By Junko Fujita
TOKYO (Reuters) -The Tokyo Stock Exchange (TSE) is set to remove almost 500 firms from the Topix index of primary domestic firms in the bourse's latest reform aimed at attracting more foreign investors.
High-end restaurant operator Hiramatsu as well as regional banks such as Nagano Bank and Tomato Bank are among the 493 companies that will be excluded from the index, according to JPX Market Innovation & Research, a unit of Japan Exchanges Group Inc.
The move follows the TSE's biggest overhaul in a decade in April when it tightened criteria and reorganised its markets into three - "prime", "standard" and "growth" - to highlight profitable firms whose governance meets global standards.
More than 2,000 companies which were on the main board of the exchange - now the prime market - are in the Topix. They include firms that did not meet the prime market criteria during the reform and whose shares are now traded on the two other markets.
The TSE, operated by Japan Exchanges Group, plans to gradually remove firms whose market capitalisation in tradable shares is less than 10 billion yen ($69 million) from the Topix index, which is tracked by more than 70 trillion yen worth of investment vehicles, including exchange-traded funds mainly held by the Bank of Japan.
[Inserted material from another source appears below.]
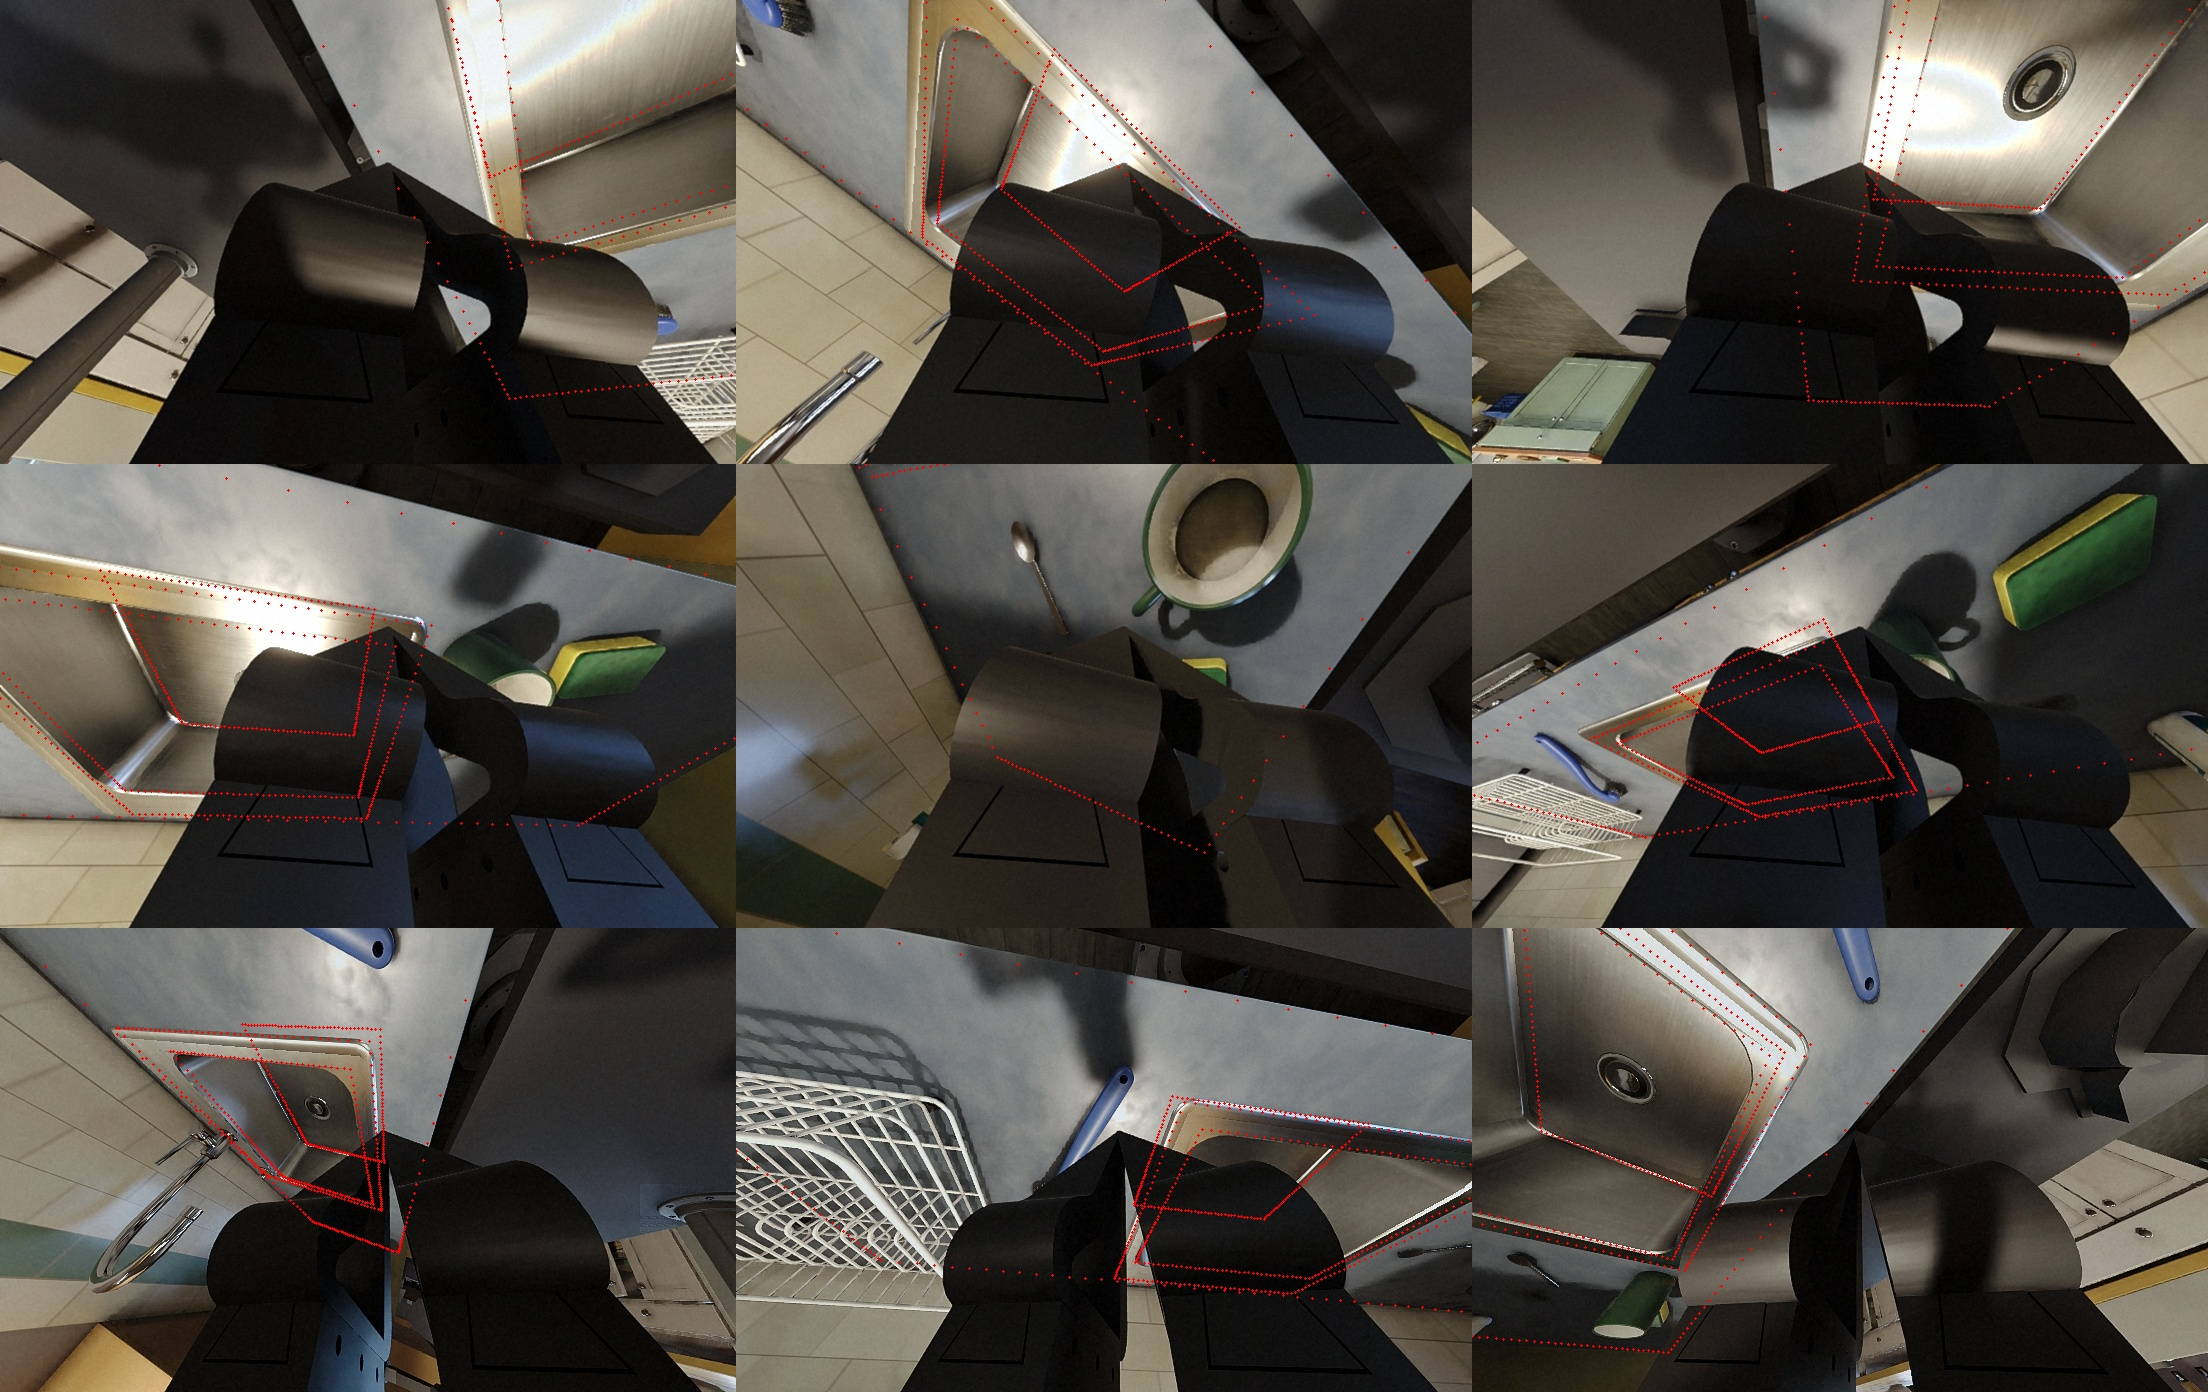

"The impact of the reform on the index will be neutral," said Tomoichiro Kubota, senior market analyst at Matsui Securities. "Those who will be eliminated will be sold off, while those which remain will be bought."
The exchange will reduce the weighting of affected companies on the Topix gradually until January 2025, when those companies will be completely eliminated. Companies that fall short of the criteria can be reviewed next October.